Along the A169 road between Sleights and Pickering, some two miles south of Sleights at the highest point on the moors just above the west side of the road, you’ll see a large mound with what looks like a standing stone on top of it.  A minor road turns off the A169 at this point, heading southeast, and the large mound is 150 yards from the roadside. You can’t really miss it!

Archaeology & History

Shown on the first OS map of the area in 1853, this conspicuous prehistoric tomb surmounted by a relatively recent boundary stone, sits at the highest point on the moors in these parts.  Despite this (as with others on these moors), very little has been written about the place and it has received only minimal attention in archaeology tomes.  Even the renowned pen of Frank Elgee (1912; 1930) gave it only passing mention.  Perhaps it aint a bad thing to be honest.
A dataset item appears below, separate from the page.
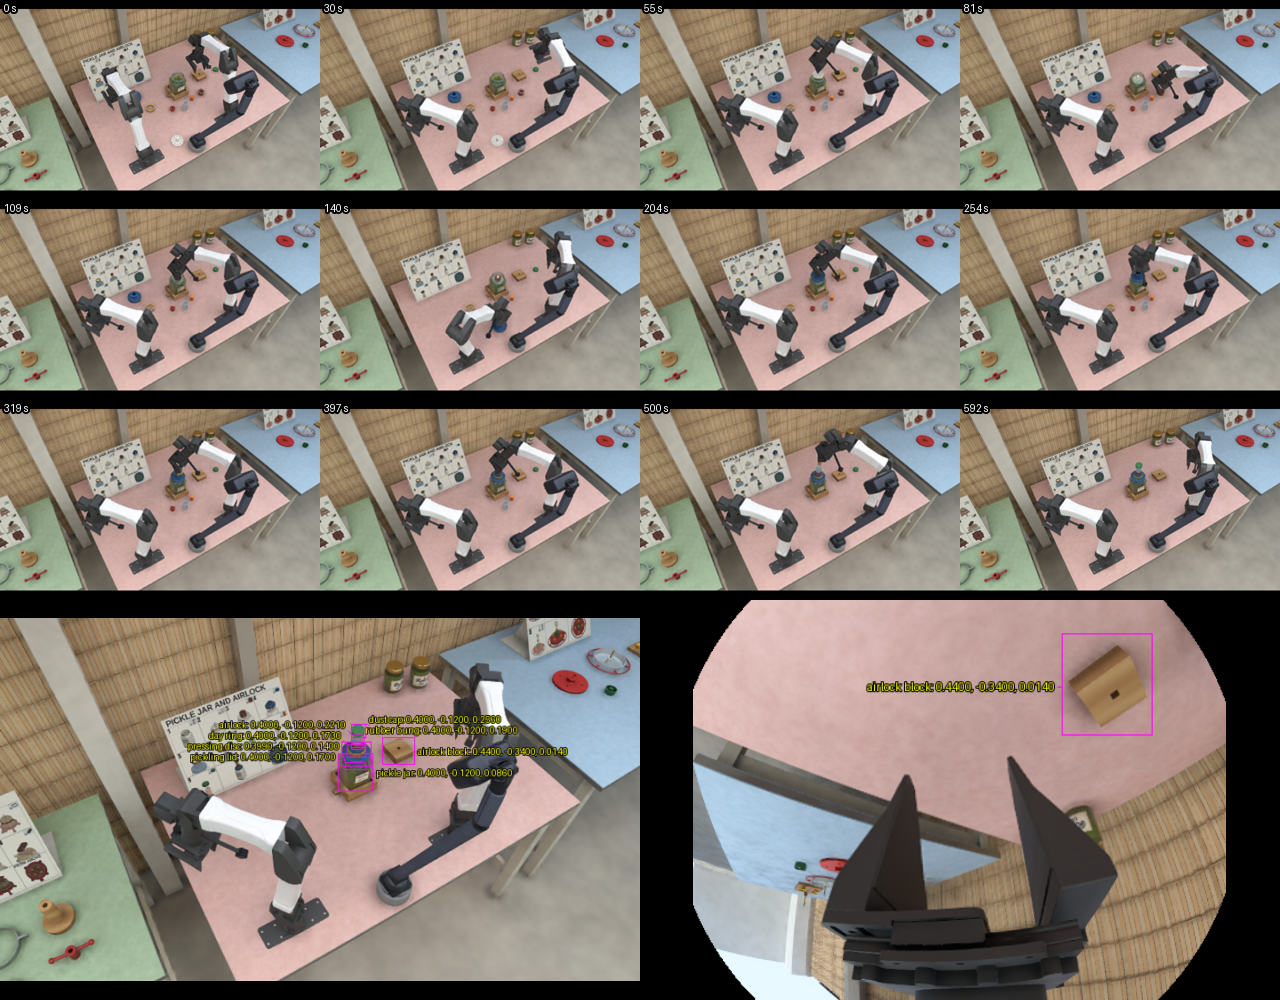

Breckon Howe, from the south

As well as being conspicuous, it’s large.  Rising some six feet above the natural ground level, it measures 26 yards across its east-west axis, and 29 yards north-south, with a rough circumference of 88 yards.  The boundary stone that surmounts its crown sits in a hollow that looks like it was opened up a century or two ago by antiquarians (much like ourselves).  But its position of the tomb in the landscape that is most striking.  The view from here is considerable, having a clear 360º view for many miles around.  Other prehistoric tombs can be seen from here, but more importantly this tomb can be seen on the skyline from many others.  This was probably a deliberate feature intended by its builders–and it’s not uncommon, as many of our upland regions are crowned with ancient tombs like Breckon Howe.  In all likelihood this would have been the resting place of some important ancestral figure: a tribal elder or a shaman, whose spirit after death could view and travel across the landscape they inhabited in life.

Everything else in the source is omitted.